После этой речи начальник отряда вышел из нашей спальни.
Я передал вам вкратце то, что он сказал, суть была именно такова, ну, а выражения, как вы понимаете, мои собственные. Начальник отряда преподает у нас в школе румынский язык и литературу, представляете, сколько умных книг он прочел! Ему, наверное, и во сне не снились словечки вроде "придурка" и "петрушки". Я-то к ним привык, мне они нравятся, по-моему, в них что-то есть, а значит, и во мне. Насчет "самой красивой" девочки из Васлуя я тоже должен сделать оговорку. Начальник отряда сказал совсем не так, это мои слова. Та девочка - тощая как спичка, и потом, у нее дурацкая манера оттопыривать мизинец, когда она берет стакан. "Красивой" прозвал ее я, для смеха. И когда уж я стану серьезным! Целыми днями только и балаганю!
Ладно, оставим самокритику, мне лично она, определенно, не помогает.
Так вот, к вашему сведению, соли в компот набухал и вымазал джемом дверную ручку (подчеркиваю: ручку, а не ручки - все-таки разница!) один и тот же тип, то есть я, лучше бы мне не родиться! Хотел развеселить ребят, люблю чудить, а теперь вот не знаю, куда деваться от стыда. Хоть в лес беги и не показывайся до самой весны.

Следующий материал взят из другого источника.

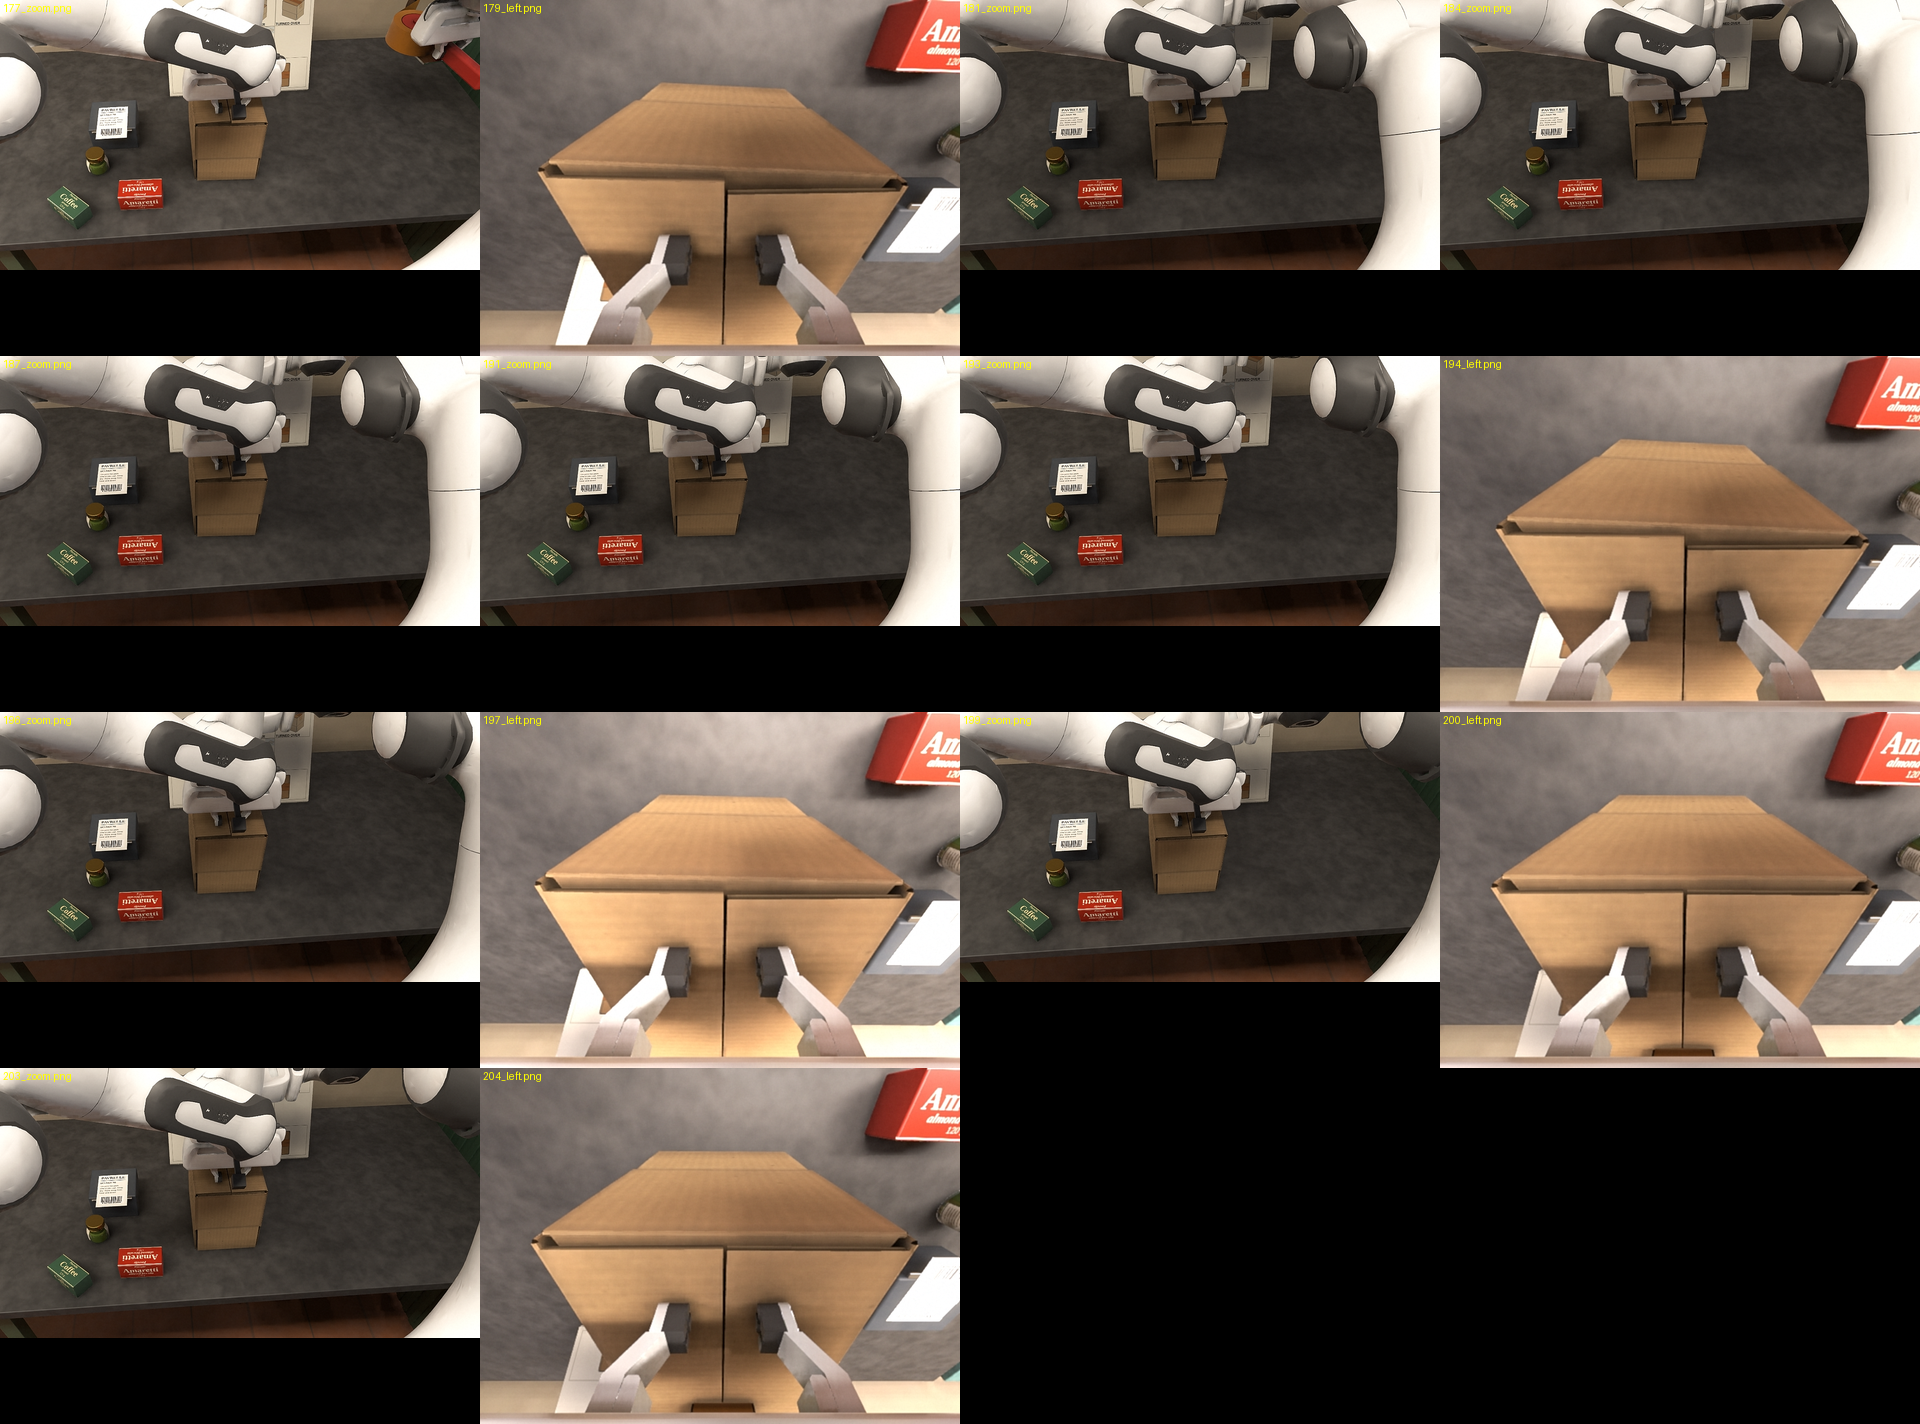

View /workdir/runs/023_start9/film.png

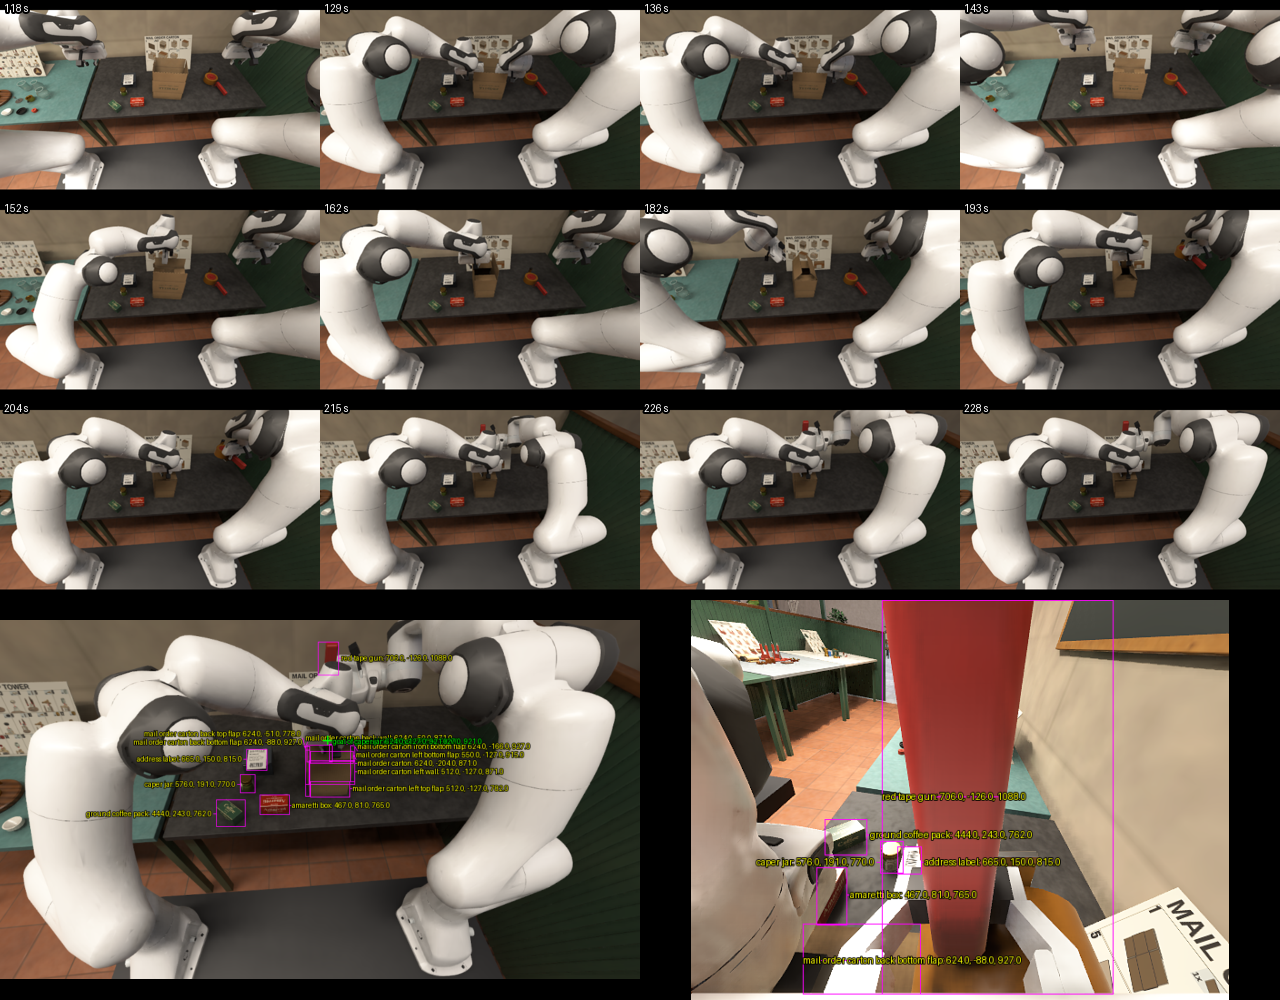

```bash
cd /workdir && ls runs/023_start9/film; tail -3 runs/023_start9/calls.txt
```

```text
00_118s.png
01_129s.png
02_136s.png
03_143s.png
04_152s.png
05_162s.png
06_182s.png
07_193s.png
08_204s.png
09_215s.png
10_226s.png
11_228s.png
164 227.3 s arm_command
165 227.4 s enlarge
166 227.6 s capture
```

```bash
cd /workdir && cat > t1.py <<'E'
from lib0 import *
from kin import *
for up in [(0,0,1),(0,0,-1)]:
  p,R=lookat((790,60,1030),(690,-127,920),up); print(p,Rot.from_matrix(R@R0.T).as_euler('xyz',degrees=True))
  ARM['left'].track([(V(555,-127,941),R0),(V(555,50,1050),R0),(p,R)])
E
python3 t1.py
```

- Плюнь! - сказал Маноле. - Обойдется, забудут.
- Ну да, черта лысого, обойдется! - говорю я. - Заваруха только началась. Как это обойдется?
- Не говори глупости, - вмешался Кэлин (они с Маноле близнецы). - Начальник отряда приличный человек.
- Точно. Он такой. Но дело не в нем, а во мне.
- Похоже, ты теперь жалеешь, что так вышло? - сказал наш выдающийся математик, не то Октавиан, не то Цезарь, в общем, у него имя какого-то римского императора.
- Именно жалею, - говорю я. - Надо что-то делать, а что, я не знаю.
- Не выдрючивайся, - сказал математик-император, - спать пора! Может, тебе приснится, что ты ангел, и завтра ты начнешь новую жизнь.
- Спать я не собираюсь. Ночью я сплю как убитый и завтра проснусь таким же кретином, как был.
- Ладно, дело твое. Не мешай нам спать!
- Спокойной ночи! - крикнул я и вышел в коридор.
Там горел свет. Я прошелся, заложив руки в карманы, поглядел картины на стенах. На одной - вид Биказа, на другой - долина Олта, на третьей - маленький домик в горах, покрытых снегом, вот это что-то особенное, посмотришь - и сразу на тебя дохнет зима.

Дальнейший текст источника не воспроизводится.